In vertical farms using light-emitting diode radiation, supplemental ultraviolet (UV)-A radiation at specific wavelengths and energy levels has been shown to enhance photosynthesis and biomass accumulation, indicating its potential as an additional light source. However, plant responses to supplemental UV-A vary depending on the intensity of photosynthetically active radiation (PAR). In this study, three-dimensional (3D) radiation interception analysis based on ray-tracing simulation was conducted to examine how the UV-A/PAR ratio affects phenolic content and antioxidant capacity of kale and to determine appropriate UV-A levels, under different photosynthetic photon flux densities (PPFD), selected based on previous studies.
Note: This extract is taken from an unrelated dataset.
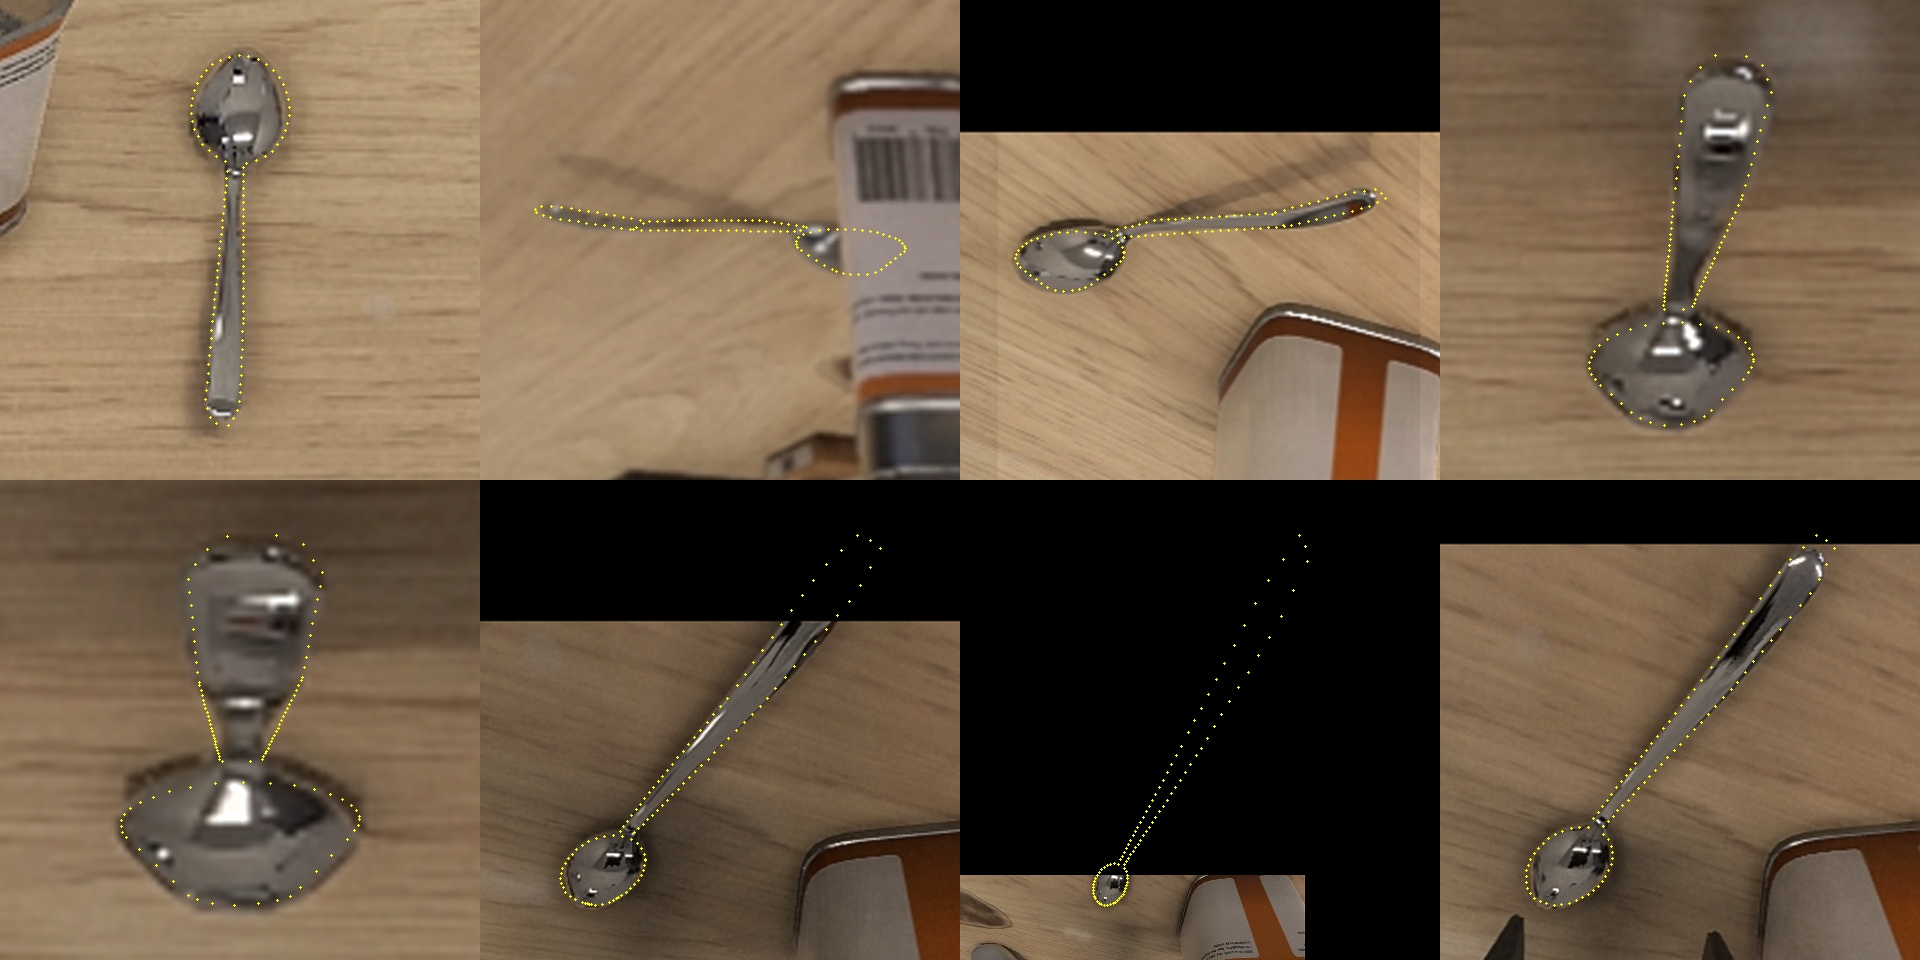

Kale transplants were grown for 3 weeks under 150 or 300 µmol m− 2 s− 1 PPFD, and supplemented with UV-A radiation (385 nm) at 15, 30, or 45 W m− 2 for 6 days before harvest. Radiation interception was analyzed using a 3D plant model and ray-tracing simulation.

Results

Kale growth was substantially greater under 300 than under 150 µmol m− 2 s− 1 PPFD. Growth responses to supplemental UV-A radiation varied significantly with PPFD level. UV-A radiation increased shoot fresh weight and leaf area under 150 µmol m− 2 s− 1 PPFD, but not under 300 µmol m− 2 s− 1 PPFD at 6 days after the onset of treatment. Supplemental UV-A radiation also enhanced total phenolic content and antioxidant capacity, with the magnitude of these effects dependent on PPFD level. Under 150 µmol m− 2 s− 1 PPFD, the 15 W m− 2 UV-A treatment enhanced phenolic content and antioxidant capacity, whereas no increase was observed under 300 µmol m− 2 s− 1 PPFD. Radiation interception analysis indicated that differences in absorbed radiation between the two PPFD conditions were primarily attributable to plant size. The correlation between UV-A radiation intensity and phenolic accumulation was stronger when based on intercepted radiation than on measured intensity. Notably, higher phenolic content and antioxidant capacity were observed at UV-A/PAR ratio ranging from 0.1 to 0.2.

Conclusions

These findings suggest that supplemental UV-A radiation should be optimized considering PPFD level and radiation interception to enhance phenolic content and antioxidant capacity in kale.